This article discusses how the tax is calculated, filing and payment due dates and other requirements applicable to for-profit C corporations that incorporate in Delaware. In addition to paying the Franchise Tax, Delaware requires every corporation to have and maintain a registered agent in the State. This is a person or a representative that is physically located in Delaware.
DELAWARE ANNUAL FRANCHISE TAX CALCULATION INSTRUCTIONS
For more help with tax and compliance matters, see How can my corporation get help complying with Delaware’s requirements?.
Annual Report Franchise Tax
The minimum franchise tax is $175.00 for corporations using the Authorized Shares Method and $400.00 for corporations using the Assumed Par Value Capital Method. All corporations using either method will have a maximum tax of $200,000.00 unless it has been identified as a Large Corporate Filer, a guide to basic accounting principles then the tax will be $250,000.00. Delaware Franchise Tax calculations are prorated if a corporation’s authorized and/or issued shares change during the year. Technology and life sciences companies that choose to incorporate in Delaware must pay an annual franchise tax.
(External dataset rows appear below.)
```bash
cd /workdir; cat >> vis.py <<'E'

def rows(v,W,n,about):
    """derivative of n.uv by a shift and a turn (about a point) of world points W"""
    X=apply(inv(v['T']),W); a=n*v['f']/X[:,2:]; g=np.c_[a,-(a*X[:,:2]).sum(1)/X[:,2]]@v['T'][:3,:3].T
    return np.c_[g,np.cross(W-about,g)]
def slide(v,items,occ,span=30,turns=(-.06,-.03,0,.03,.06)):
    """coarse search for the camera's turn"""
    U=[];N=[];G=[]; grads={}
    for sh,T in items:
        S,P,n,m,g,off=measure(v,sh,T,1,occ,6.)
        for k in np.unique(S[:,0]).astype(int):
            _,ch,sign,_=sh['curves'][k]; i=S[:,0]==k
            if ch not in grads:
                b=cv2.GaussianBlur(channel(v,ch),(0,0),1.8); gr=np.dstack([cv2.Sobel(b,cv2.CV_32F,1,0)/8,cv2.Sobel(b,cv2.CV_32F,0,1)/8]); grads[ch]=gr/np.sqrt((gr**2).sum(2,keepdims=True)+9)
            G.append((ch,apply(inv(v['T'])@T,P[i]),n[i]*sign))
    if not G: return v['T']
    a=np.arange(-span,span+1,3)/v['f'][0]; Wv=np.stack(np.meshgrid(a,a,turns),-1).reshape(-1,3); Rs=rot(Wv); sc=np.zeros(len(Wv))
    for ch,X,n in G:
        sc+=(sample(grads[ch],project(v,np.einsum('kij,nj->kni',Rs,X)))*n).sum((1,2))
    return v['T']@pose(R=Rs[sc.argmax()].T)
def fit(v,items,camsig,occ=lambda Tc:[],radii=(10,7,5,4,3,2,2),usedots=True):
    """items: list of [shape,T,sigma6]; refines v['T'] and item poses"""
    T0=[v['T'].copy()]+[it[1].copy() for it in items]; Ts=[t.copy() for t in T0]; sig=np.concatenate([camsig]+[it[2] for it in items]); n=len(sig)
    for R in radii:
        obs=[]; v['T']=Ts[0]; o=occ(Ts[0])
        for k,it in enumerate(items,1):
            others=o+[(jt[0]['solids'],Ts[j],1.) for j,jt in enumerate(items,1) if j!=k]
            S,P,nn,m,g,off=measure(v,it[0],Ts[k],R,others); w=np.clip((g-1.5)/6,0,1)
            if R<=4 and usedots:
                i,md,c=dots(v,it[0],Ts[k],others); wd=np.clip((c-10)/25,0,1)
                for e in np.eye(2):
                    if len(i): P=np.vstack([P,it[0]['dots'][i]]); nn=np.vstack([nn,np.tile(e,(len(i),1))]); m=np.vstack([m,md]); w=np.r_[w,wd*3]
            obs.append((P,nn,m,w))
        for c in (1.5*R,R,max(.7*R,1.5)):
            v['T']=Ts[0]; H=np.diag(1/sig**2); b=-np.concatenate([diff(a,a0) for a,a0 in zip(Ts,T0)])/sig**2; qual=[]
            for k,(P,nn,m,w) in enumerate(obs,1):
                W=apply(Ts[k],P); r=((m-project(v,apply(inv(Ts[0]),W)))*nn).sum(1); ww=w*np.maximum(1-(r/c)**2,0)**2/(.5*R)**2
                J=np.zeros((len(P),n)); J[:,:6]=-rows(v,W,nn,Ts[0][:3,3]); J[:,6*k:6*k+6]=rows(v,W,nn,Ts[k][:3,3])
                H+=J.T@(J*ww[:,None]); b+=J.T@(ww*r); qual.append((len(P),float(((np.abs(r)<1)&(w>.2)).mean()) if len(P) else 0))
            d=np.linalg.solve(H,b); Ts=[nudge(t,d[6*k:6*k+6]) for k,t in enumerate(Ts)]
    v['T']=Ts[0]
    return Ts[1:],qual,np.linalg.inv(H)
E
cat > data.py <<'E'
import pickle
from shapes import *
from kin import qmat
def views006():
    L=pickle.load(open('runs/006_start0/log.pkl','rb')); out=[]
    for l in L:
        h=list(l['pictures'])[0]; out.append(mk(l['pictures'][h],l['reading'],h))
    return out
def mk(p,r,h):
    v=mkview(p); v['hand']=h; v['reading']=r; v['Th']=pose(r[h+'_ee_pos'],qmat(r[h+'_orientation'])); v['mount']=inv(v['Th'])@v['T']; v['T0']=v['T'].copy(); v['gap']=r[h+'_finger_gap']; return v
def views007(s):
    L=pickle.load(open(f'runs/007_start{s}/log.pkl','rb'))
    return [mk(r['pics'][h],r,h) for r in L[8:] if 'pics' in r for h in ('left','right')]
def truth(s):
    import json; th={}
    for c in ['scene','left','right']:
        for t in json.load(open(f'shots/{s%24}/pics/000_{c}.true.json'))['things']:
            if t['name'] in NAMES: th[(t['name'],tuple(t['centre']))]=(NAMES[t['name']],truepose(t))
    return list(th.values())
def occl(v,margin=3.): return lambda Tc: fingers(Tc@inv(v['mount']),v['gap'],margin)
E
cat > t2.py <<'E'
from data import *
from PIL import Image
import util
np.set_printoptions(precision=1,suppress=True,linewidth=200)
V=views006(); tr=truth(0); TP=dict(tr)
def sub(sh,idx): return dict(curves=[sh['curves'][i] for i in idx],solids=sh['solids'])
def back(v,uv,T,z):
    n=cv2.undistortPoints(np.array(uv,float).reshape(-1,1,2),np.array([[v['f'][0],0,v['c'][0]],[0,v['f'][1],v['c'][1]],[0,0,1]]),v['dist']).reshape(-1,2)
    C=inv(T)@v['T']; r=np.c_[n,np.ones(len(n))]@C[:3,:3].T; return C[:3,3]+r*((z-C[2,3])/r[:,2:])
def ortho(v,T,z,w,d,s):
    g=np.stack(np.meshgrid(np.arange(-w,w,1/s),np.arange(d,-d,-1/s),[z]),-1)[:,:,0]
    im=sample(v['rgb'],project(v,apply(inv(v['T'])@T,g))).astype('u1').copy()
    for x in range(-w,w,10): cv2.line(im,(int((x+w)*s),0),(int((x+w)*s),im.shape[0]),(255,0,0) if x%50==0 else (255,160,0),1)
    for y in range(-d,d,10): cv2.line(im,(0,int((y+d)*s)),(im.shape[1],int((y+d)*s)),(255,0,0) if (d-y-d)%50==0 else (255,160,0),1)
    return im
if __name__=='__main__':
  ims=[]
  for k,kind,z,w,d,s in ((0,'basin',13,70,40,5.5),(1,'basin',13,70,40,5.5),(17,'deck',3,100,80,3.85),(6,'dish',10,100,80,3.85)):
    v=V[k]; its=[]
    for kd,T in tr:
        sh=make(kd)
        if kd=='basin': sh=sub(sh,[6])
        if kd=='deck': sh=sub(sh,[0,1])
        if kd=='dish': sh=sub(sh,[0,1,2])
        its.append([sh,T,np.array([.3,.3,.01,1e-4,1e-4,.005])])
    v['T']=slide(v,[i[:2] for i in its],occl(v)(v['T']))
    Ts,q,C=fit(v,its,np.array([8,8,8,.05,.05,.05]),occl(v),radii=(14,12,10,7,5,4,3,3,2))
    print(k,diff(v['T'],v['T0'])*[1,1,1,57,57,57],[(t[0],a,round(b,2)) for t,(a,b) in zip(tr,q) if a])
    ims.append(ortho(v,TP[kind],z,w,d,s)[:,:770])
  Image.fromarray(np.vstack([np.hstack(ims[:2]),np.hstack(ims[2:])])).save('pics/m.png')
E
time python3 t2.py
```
Delaware Annual Franchise Tax Directions
- This is a person or a representative that is physically located in Delaware.
- However, in addition to incorporation, a corporation must be “doing business” in Delaware to be subject to the state income tax.
- Incorporating in a state usually creates income tax nexus with the jurisdiction.
- The minimum tax when using this method is $400, and the maximum tax is $200,000.
This option is fairly simple; 5000 shares or less you pay the minimum $175. If your DE Corporation has high value assets, the Assumed Par Value Capital Method is more complicated, but sets a cheaper tax fee. It is mandatory for Delaware Corporations to file their annual franchise taxes online. There are several variables that enter the Assumed Par Value Capital Method including the corporation’s gross assets, issued shares, number of authorized shares and their par value. Delaware provides a Microsoft Excel worksheet that can be used to show the tax based on various assumptions.
Calculating the Delaware Franchise Tax
The Assumed Par Value Capital Method in the above example results in a much how unearned revenue fuels growth lower tax ($26,800 vs. $170,165). Delaware would automatically show the higher tax due on their website using the authorized shares method. It is up to the taxpayer to select the Assumed Par Value Capital Method if it results in a lower tax.
If a company doesn’t have a physical presence in Delaware, there are professional registered agents available for hire; prices and levels of service vary. Incorporating in a state usually creates income tax nexus with the jurisdiction. However, in addition to incorporation, a corporation must be “doing business” in Delaware to be subject to the state income tax. The above calculations must be done for each class of stock that is authorized by a corporation.
A corporation generally has one year from the date of filing to amend a Delaware Franchise Tax return and claim a refund. A refund might be available if the Assumed Par Value Capital Method was not considered. Taxpayers owing $5,000.00 or more must pay estimated taxes in a beginner’s tutorial to accountant credentials quarterly installments with 40% due June 1, 20% due by September 1, 20% due by December 1, and the remainder due March 1.